Se você se sentir mal por causa do Facebook, basta se desconectar ou colocar o celular no bolso, certo? Não é tão fácil assim. Porque as redes sociais mexem com o núcleo accumbens, uma região que fica no meio do cérebro e regula o chamado ”sistema de recompensa”.
Quando fazemos alguma coisa agradável – comemos algo gostoso e calórico ou fazemos sexo, por exemplo -, esse sistema libera dopamina, um neurotransmissor que nos dá prazer. É a forma de o cérebro nos dizer que aquilo (comer bem ou se reproduzir) é vital para nossa sobrevivência, e, por isso, devemos repetir sempre que possível. Trata-se de um mecanismo ancestral, que se desenvolveu muito antes da internet.
Em 2013, um estudo da Universidade Livre de Berlim descobriu que ganhar likes no Face ativa esse mesmo sistema. Cada ”curtida” que recebemos provoca uma liberação de dopamina, como as que temos ao comer e fazer sexo. ”A sensibilidade do núcleo accumbens leva a mudanças de comportamento no mundo real”, explica, no estudo, o neurocientista Dar Meshi. Por isso o Facebook é tão irresistível.
Só que abusar dele é perigoso. Pode literalmente deformar o cérebro. Em 2012, um grupo de cientistas chineses analisou 17 adolescentes viciados em internet – que ficavam conectados pelo menos 5h30 por dia e tinham problemas na vida social por causa disso. As imagens dos exames revelaram anormalidades no córtex orbitofrontal, região que nos ajuda a controlar impulsos, e no corpo caloso, que conecta os dois hemisférios do cérebro. Segundo o estudo, os danos eram similares aos encontrados em viciados em álcool e cocaína.
As redes sociais estão mexendo conosco. Inclusive de propósito – como quando o Facebook realizou uma experiência secreta e polêmica, em que as cobaias foram os próprios usuários.
O Facebook deixa você triste
Estudos de duas universidades americanas comprovaram que, quanto mais tempo uma pessoa passa no Face, mais infeliz ela fica. E quanto mais amigos online ela tem, mais narcisista e agressiva tende a ser.
Cobaias involuntárias
Em junho de 2014, surgiu um artigo científico de arrepiar. Assinado por um cientista da Universidade de Cornell e por pesquisadores do Facebook, ele contava como o site manipulou a timeline de 689.003 pessoas, ao longo de uma semana, sem que elas soubessem. O objetivo era saber se, mexendo no conteúdo da timeline, o Facebook conseguiria alterar o humor dos usuários. A resposta foi sim. Quando o Facebook omitia posts alegres, as pessoas ficavam mais tristes – usavam mais palavras negativas em suas mensagens. E vice-versa.

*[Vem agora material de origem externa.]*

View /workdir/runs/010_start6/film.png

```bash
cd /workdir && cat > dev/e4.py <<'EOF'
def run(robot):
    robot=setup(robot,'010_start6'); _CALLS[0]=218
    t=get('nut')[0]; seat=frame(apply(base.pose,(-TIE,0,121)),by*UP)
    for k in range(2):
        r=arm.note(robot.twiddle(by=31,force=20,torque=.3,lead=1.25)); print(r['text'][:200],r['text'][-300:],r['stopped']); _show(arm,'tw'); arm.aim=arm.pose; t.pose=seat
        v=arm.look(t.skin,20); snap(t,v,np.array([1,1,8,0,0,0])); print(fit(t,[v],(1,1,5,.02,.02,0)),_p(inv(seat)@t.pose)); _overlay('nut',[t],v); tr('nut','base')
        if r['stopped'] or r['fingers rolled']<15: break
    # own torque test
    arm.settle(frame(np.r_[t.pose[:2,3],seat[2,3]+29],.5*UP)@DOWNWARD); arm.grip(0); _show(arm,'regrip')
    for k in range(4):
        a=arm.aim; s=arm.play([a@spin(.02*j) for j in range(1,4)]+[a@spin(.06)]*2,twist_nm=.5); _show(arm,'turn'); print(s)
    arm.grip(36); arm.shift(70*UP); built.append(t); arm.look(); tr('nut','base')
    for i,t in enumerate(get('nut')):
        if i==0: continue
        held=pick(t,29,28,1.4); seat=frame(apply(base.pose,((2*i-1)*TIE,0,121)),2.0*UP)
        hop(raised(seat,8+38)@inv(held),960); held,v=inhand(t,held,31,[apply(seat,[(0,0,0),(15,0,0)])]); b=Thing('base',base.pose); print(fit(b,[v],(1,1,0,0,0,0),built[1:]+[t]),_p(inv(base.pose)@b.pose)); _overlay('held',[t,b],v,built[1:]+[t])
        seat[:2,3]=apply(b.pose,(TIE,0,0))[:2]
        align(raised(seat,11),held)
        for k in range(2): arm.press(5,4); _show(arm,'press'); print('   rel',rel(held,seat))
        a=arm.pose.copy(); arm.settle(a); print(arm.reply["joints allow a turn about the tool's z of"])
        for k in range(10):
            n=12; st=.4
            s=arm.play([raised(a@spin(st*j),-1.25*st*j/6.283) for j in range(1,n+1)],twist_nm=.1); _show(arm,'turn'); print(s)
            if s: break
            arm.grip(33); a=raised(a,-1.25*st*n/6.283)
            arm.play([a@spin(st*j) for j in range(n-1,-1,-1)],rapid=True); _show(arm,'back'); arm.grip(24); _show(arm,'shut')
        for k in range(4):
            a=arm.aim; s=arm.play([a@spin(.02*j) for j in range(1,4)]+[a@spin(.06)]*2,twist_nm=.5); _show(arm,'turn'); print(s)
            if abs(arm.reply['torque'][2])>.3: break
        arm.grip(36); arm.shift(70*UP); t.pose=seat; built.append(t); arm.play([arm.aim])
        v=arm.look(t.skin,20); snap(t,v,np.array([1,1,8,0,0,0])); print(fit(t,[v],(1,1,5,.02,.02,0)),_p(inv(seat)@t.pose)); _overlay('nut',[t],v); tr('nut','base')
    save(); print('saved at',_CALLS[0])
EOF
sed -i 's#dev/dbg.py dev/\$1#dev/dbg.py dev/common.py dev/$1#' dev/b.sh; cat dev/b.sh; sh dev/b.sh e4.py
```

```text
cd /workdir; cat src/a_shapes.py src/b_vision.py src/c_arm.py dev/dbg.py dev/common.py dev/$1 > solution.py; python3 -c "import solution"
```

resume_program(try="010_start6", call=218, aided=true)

A conclusão do estudo é clara: “As mensagens online influenciam nossas emoções e comportamento”. Assim que ele foi publicado, o Facebook recebeu uma saraivada de críticas. Algumas diziam que o estudo violou a ética científica (porque não se pode transformar alguém em cobaia sem o consentimento da pessoa), outras que a experiência foi simplesmente cruel. O Facebook alegou que, quando criaram seus perfis no site e aceitaram os “Termos de Uso”, as pessoas haviam automaticamente consentido em participar do estudo. Mas pediu desculpas pela experiência.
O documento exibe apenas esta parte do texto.